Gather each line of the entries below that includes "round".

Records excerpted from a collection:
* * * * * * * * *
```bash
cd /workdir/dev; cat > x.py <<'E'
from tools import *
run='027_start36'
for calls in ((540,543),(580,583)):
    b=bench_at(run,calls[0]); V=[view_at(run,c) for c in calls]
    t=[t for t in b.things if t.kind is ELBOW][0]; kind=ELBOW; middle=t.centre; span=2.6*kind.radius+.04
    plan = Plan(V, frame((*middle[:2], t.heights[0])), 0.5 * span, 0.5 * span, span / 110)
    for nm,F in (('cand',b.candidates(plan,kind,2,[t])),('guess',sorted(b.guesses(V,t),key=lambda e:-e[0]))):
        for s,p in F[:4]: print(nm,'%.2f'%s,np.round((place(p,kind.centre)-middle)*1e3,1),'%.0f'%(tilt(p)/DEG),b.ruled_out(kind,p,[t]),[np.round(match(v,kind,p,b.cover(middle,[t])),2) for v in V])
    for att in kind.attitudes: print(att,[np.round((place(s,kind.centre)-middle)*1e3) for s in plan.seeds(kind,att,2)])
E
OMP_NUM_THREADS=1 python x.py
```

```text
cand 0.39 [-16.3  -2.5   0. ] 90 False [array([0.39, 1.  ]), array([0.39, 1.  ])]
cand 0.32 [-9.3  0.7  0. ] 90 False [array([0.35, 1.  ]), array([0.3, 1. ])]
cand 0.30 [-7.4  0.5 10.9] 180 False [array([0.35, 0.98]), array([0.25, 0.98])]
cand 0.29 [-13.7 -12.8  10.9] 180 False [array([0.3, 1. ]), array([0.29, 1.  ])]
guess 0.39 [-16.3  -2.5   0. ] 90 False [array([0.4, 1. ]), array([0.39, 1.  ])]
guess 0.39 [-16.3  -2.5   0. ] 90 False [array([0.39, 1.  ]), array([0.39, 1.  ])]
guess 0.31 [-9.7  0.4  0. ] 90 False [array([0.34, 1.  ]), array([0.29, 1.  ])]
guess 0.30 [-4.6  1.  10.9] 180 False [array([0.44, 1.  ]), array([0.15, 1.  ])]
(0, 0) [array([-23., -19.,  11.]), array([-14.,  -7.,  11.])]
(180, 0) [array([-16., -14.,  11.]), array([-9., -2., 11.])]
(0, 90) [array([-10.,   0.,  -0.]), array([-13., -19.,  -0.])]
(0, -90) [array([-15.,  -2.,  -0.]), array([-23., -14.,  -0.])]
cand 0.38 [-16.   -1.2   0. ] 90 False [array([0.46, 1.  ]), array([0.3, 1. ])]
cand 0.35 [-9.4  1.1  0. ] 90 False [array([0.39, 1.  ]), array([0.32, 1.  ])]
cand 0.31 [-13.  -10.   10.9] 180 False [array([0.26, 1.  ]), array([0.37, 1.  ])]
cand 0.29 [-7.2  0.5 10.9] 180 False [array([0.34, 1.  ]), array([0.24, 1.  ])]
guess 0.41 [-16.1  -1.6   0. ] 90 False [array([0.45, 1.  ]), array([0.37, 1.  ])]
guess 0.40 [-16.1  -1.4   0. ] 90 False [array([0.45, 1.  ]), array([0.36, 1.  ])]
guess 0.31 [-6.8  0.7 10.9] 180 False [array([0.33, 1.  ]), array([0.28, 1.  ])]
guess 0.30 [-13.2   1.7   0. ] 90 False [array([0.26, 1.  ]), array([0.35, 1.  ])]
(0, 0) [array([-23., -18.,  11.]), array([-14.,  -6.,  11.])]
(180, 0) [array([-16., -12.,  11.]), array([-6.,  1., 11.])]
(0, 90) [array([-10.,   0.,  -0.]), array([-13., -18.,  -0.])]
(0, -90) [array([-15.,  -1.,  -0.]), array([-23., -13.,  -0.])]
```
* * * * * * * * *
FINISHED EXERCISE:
        for s,p in F[:4]: print(nm,'%.2f'%s,np.round((place(p,kind.centre)-middle)*1e3,1),'%.0f'%(tilt(p)/DEG),b.ruled_out(kind,p,[t]),[np.round(match(v,kind,p,b.cover(middle,[t])),2) for v in V])
    for att in kind.attitudes: print(att,[np.round((place(s,kind.centre)-middle)*1e3) for s in plan.seeds(kind,att,2)])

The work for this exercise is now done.